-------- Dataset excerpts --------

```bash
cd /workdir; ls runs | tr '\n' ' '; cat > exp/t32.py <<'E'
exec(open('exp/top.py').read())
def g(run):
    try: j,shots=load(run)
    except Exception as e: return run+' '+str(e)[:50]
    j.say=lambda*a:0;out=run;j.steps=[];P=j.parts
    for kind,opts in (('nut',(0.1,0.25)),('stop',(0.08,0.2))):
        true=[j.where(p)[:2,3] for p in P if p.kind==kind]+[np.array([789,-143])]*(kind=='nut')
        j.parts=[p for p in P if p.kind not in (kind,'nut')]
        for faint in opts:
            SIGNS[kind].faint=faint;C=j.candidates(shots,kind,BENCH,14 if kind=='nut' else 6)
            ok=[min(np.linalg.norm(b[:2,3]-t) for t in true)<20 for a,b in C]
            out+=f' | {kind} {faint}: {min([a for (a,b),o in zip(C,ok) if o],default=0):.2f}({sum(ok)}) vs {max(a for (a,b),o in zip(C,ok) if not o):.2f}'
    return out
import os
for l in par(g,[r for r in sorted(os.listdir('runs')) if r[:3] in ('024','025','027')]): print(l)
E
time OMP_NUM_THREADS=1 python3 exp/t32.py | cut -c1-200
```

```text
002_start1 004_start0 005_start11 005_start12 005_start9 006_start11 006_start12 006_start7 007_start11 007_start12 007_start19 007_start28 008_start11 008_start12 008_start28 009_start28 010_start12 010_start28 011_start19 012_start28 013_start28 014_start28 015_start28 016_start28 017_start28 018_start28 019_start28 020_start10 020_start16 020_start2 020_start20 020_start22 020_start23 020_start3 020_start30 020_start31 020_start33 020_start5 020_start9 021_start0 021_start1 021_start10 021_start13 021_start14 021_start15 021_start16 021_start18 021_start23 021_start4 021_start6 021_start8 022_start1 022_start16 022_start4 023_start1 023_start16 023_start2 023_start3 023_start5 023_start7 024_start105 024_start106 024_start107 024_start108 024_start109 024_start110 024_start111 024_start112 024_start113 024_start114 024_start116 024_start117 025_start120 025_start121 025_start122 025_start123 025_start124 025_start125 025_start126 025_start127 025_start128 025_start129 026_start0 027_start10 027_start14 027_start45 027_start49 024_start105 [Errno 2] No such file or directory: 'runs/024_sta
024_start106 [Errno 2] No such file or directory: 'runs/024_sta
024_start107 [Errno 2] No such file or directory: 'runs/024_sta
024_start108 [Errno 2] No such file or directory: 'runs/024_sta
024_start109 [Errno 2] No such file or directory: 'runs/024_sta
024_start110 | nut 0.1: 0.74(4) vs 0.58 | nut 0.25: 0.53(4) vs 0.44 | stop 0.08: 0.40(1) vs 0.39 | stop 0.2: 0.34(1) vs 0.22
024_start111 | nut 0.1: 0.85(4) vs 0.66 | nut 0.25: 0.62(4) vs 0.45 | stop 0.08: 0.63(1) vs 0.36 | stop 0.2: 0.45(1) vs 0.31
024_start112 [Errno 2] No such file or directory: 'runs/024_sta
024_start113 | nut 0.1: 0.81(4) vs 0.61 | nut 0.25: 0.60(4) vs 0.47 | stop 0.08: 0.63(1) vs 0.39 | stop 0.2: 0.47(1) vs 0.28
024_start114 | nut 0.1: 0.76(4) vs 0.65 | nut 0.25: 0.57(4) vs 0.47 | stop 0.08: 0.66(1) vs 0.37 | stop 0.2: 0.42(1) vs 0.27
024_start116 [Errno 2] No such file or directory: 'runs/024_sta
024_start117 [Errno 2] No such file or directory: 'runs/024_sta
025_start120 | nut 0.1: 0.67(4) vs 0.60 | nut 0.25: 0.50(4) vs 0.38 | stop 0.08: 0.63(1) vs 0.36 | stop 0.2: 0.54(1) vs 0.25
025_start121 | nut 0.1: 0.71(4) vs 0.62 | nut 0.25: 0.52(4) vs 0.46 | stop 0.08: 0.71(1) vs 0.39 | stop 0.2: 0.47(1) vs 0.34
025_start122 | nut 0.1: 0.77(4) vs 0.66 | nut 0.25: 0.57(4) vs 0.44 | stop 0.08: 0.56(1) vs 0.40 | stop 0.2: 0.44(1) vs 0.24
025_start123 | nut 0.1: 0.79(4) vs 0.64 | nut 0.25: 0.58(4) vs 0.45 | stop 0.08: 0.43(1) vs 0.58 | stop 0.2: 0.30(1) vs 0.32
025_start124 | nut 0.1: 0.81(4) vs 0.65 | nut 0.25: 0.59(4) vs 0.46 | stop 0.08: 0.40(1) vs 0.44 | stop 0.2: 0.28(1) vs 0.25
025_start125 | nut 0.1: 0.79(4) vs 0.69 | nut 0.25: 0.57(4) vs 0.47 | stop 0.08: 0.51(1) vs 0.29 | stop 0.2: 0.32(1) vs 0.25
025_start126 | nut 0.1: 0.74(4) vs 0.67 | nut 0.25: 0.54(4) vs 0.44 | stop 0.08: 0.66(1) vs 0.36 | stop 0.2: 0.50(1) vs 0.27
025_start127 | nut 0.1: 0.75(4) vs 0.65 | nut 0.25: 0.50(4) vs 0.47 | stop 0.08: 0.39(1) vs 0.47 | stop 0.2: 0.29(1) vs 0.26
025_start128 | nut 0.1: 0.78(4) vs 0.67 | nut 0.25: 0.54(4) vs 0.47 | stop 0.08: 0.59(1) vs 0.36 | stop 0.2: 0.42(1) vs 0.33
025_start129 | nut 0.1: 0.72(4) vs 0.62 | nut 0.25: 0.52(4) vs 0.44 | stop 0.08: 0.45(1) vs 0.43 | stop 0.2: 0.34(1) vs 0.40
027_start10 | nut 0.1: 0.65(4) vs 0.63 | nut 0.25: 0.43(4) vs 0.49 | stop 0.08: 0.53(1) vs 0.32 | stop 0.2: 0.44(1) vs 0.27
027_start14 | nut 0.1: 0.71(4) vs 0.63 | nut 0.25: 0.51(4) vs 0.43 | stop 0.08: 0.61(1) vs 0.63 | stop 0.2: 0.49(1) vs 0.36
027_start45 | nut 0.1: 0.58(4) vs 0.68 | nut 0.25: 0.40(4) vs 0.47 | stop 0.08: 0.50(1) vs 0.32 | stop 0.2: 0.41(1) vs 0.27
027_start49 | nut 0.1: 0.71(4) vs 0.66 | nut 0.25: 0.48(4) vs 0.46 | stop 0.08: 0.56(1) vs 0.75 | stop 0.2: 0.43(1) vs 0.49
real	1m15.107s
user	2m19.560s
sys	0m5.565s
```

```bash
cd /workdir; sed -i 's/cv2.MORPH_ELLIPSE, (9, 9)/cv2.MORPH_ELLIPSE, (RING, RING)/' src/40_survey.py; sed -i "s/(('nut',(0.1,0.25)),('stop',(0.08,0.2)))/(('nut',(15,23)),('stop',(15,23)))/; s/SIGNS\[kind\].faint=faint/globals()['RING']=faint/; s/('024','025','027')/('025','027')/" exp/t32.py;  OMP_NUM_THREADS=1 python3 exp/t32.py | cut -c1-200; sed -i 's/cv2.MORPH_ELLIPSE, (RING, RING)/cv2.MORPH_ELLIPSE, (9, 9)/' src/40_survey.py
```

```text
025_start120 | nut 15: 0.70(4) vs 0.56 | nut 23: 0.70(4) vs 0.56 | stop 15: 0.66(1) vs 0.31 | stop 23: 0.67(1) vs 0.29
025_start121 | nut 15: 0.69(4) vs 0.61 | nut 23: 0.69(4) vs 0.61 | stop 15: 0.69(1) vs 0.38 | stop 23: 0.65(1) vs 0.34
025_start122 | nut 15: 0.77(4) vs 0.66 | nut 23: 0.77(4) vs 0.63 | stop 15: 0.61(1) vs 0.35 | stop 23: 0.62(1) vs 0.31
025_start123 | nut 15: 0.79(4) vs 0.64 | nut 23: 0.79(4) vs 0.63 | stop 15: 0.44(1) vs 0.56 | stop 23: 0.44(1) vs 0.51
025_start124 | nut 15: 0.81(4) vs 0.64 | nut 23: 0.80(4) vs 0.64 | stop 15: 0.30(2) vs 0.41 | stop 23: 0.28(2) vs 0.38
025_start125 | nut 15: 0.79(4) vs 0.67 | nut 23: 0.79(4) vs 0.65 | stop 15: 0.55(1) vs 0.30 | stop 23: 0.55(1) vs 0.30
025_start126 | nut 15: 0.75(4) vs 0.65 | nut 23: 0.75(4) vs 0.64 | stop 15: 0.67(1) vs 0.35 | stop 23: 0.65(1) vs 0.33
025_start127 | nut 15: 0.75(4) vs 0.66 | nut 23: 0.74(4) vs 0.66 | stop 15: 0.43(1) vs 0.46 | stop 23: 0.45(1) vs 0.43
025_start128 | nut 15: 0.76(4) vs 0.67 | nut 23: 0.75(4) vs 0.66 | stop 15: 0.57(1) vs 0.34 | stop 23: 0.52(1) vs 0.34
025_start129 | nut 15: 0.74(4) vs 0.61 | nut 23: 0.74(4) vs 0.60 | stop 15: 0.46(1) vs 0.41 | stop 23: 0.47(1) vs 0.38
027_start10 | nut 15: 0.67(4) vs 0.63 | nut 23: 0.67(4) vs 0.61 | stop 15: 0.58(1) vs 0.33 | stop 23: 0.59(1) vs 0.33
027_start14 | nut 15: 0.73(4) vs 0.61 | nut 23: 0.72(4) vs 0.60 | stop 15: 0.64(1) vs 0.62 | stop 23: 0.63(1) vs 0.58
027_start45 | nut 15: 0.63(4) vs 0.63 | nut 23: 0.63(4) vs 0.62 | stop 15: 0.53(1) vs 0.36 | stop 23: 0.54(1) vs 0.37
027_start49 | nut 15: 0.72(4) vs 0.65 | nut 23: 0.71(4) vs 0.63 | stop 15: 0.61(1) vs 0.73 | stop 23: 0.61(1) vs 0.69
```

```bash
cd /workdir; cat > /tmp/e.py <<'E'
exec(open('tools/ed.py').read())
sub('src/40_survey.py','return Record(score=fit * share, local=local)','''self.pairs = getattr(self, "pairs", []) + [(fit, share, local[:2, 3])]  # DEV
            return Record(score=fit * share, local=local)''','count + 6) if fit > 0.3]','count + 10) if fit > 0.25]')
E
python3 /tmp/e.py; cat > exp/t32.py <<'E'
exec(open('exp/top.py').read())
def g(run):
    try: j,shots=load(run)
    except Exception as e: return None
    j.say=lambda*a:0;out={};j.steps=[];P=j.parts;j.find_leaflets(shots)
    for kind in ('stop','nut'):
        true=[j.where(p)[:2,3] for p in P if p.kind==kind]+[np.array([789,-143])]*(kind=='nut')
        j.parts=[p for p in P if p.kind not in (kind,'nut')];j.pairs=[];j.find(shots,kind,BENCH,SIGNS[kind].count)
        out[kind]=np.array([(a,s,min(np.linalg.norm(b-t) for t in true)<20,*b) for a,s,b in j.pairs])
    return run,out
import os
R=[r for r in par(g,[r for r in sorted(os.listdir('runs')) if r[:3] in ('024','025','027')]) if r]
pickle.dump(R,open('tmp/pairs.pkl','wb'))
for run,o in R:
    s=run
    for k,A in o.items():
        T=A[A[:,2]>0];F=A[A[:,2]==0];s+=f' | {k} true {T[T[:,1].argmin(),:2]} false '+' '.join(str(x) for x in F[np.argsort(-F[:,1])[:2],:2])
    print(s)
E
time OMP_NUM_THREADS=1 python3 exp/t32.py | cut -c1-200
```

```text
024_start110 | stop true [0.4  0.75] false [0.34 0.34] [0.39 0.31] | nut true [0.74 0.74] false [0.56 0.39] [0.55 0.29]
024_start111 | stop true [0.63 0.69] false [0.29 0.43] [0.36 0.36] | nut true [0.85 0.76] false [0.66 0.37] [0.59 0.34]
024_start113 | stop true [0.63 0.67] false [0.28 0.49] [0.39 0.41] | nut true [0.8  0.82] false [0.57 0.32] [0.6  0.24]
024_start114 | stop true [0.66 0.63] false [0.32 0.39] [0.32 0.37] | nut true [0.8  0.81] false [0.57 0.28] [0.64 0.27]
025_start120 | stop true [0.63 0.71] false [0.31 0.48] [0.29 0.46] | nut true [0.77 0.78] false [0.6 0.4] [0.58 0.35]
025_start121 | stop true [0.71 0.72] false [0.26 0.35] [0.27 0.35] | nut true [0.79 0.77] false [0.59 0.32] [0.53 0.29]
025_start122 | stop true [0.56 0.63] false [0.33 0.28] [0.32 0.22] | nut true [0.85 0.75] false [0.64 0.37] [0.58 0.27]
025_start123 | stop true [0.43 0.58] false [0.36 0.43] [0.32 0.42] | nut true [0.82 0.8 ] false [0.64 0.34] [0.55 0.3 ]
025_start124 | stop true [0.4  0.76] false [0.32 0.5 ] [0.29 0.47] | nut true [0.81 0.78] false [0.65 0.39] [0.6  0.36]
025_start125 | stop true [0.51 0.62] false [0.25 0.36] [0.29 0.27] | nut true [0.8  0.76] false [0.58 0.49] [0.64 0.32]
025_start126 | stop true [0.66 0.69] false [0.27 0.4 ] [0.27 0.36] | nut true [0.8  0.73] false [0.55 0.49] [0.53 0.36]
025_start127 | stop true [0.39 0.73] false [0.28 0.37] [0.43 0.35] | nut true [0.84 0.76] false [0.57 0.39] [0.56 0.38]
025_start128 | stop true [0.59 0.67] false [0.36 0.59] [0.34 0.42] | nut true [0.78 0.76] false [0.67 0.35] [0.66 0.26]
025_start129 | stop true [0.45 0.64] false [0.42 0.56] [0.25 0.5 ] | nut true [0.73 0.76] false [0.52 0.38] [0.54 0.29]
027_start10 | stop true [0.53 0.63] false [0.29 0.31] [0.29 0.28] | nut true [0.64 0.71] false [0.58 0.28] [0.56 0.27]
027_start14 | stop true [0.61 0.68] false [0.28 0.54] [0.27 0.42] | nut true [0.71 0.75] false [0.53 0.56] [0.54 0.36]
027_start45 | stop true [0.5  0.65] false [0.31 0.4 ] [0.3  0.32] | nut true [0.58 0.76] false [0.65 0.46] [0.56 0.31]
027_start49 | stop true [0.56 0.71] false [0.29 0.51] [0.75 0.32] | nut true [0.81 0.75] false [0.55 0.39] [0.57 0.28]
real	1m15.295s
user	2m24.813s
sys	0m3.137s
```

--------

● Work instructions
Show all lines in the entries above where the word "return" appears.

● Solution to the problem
    except Exception as e: return run+' '+str(e)[:50]
    return out
sub('src/40_survey.py','return Record(score=fit * share, local=local)','''self.pairs = getattr(self, "pairs", []) + [(fit, share, local[:2, 3])]  # DEV
            return Record(score=fit * share, local=local)''','count + 6) if fit > 0.3]','count + 10) if fit > 0.25]')
    except Exception as e: return None
    return run,out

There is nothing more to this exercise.